1904'te Kuveyt ve Halil Riyat bölgelerinde Osmanlı'ya karşı ayaklanma başladı. 1889'da Kuveyt Şeyhliği İngiliz himayesine girdi. (Mufassal Osmanlı Tarihi C.6 s. 3385).

1904'te Arabistan Necit'te Suudiler ayaklandı. 1906'da isyancı İbnüs-Suut Halil ve Necit'i ele geçirdi.

1906'da II. Abdülhamit'ten rahatsız olan Fas sultanı halifeyi "sahtekâr" diye adlandırdı. (Bayur age s. 212).

1885'te Sudan'da Abdullah-ut-taişi halifeliğini ilan etti. Sudan 10 yıl onun halifeliğinde kaldı. (Bayur age s. 41). 1896'da İngilizler Sudan'a girdi. Abdülhamit bu İngiliz işgaline sessiz kaldı.

Yusuf Hikmet Bayur'un ifadesiyle "İngiltere padişah ve halifeyi perişan bir hale getirmiş ve sonunda onu ve Kayzer'i tamamen yenmiştir. " (Bayur age s. 125).

Abdülhamit döneminde ne İslam birliği sağlanabildi ne de Müslümanlar emperyalizme karşı bir araya gelebildi. Abdülhamit'in halifeliği Osmanlı'nın sömürülmesini ve toprak kaybetmesini de önleyemedi. Turgut Özakman'ın ifadesiyle "İlginçtir ki bütün Müslüman ülkeler hilafetin kaldırılmasından (1924) sonra bağımsızlıklarına kavuşmuştur. "

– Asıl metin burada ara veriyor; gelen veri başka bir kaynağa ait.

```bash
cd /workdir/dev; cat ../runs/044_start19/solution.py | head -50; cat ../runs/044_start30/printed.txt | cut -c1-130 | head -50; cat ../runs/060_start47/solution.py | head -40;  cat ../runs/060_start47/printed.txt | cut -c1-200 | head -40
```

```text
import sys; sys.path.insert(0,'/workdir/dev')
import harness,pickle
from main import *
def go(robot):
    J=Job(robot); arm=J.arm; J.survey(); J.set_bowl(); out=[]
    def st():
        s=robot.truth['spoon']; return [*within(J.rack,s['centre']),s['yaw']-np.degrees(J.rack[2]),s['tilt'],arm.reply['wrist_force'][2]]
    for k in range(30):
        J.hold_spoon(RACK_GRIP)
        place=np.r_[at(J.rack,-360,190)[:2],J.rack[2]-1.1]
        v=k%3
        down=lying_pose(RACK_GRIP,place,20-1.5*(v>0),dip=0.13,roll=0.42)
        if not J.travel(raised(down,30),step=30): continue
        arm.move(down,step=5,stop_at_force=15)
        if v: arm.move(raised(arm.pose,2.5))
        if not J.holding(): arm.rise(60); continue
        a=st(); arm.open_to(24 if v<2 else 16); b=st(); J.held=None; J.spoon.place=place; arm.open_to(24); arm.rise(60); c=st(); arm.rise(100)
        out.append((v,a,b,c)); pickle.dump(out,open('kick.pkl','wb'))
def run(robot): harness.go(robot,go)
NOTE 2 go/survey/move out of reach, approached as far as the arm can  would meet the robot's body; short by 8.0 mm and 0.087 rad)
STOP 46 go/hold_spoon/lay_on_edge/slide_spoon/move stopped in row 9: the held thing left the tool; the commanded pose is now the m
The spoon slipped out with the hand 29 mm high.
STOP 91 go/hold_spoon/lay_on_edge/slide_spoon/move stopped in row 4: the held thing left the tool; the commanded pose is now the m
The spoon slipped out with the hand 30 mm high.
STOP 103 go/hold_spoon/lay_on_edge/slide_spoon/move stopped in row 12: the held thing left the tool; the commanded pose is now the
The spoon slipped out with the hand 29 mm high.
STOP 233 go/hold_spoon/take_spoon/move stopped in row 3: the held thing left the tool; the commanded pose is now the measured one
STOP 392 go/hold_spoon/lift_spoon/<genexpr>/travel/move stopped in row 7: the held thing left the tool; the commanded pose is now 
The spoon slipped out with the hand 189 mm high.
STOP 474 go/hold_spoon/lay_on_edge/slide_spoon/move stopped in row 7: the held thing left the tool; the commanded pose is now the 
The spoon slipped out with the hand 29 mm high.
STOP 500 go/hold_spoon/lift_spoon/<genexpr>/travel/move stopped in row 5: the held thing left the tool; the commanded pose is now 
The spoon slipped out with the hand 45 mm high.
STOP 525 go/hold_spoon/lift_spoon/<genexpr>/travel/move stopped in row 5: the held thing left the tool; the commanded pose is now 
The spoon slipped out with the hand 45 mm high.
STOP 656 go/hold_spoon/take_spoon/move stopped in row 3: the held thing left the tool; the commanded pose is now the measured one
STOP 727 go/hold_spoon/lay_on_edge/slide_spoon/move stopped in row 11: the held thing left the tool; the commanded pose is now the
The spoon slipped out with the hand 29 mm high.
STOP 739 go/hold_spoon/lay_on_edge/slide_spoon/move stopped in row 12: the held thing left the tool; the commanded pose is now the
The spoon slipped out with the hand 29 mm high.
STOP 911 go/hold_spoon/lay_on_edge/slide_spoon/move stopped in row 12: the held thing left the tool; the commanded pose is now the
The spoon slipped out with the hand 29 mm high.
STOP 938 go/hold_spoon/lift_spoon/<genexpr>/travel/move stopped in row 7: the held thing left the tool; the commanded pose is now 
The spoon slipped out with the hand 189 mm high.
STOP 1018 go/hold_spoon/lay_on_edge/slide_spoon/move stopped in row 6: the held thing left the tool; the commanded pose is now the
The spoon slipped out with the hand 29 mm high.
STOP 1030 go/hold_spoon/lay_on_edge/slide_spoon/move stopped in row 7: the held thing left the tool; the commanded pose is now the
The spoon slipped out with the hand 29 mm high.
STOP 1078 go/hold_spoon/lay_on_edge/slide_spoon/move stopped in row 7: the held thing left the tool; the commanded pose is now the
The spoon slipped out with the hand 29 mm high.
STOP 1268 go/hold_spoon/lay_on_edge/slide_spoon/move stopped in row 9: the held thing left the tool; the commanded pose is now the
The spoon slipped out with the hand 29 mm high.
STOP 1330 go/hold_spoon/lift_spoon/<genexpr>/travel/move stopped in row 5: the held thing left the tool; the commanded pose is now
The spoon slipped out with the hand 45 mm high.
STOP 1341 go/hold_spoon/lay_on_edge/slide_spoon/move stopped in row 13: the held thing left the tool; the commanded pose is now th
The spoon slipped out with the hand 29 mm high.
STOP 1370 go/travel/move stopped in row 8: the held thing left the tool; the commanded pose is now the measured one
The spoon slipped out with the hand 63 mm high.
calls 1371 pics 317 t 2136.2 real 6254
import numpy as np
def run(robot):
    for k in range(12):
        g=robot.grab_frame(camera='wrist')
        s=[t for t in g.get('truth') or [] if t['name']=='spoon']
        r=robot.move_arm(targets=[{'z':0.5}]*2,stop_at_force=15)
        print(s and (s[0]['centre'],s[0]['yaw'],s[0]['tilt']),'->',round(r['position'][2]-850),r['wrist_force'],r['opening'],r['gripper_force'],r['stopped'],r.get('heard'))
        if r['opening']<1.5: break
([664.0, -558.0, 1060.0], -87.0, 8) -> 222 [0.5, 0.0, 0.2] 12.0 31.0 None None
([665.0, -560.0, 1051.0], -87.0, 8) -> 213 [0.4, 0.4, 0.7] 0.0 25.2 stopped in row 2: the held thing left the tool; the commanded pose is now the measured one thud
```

ABDÜLHAMİT'İN EKONOMİK BAĞIMLILIĞI

1854'te ilk dış borcunu alan Osmanlı yüksek faizler nedeniyle borçlarını ödeyemeyerek 1876'da iflas etti. Avrupalı alacaklı devletlerle Osmanlı arasında 20 Aralık 1881'de Muharrem Kararnamesi imzalanıp Duyunu Umumiye (Genel Borçlar) İdaresi kuruldu. İngiltere Fransa Almanya Avusturya İtalya gibi alacaklı ülkelerin temsilcilerinden oluşan Duyunu Umumiye Meclisi Osmanlı'nın tuz ve tütün tekelleri pul müskirat balık resimleri bazı illerin ipek öşürleri ve daha başka vergilerine el koydu.

Duyunu Umumiye tütün üretimini ve ticaretini yönetmek için jandarmalı tütün rejisi kurdu. Tütün rejisi kazanırken tütün üreticisi kaybetti.

II. Abdülhamit ne Duyunu Umumiye'nin Osmanlı'nın temel gelirlerine el koymasına engel olabildi ne de bu jandarmalı tütün rejisini kaldırmaya cesaret edebildi.

Osmanlı 1854-1914 arasında toplam 42 dış borç anlaşması yaptı. II. Abdülhamit de 1877 1886 1888 1890 1891 1893 1894 1896 1902 1903 1904 1905 1908 yıllarında borç anlaşmaları yaptı.

YERLİ- MİLLİ HİÇBİR ŞEY YOK

II. Abdülhamit döneminde Osmanlı'da yerli-milli neredeyse hiçbir şey yoktu. II. Abdülhamit döneminde yerli bir şirket kurulmadı. 19. yüzyılda tek anonim şirketimiz 1850'de kurulan Şirket-i Hayriye'dir. II. Abdülhamit demiryolları madenler bankalar belediye hizmetleri (su havagazı elektrik telefon tramvay tünel vb) sanayi kurumları limanlar ticaret vb. her şeyi imtiyazlı yabancı şirketlere teslim etti. Osmanlı Bankası bile adı dışında yabancılarındı.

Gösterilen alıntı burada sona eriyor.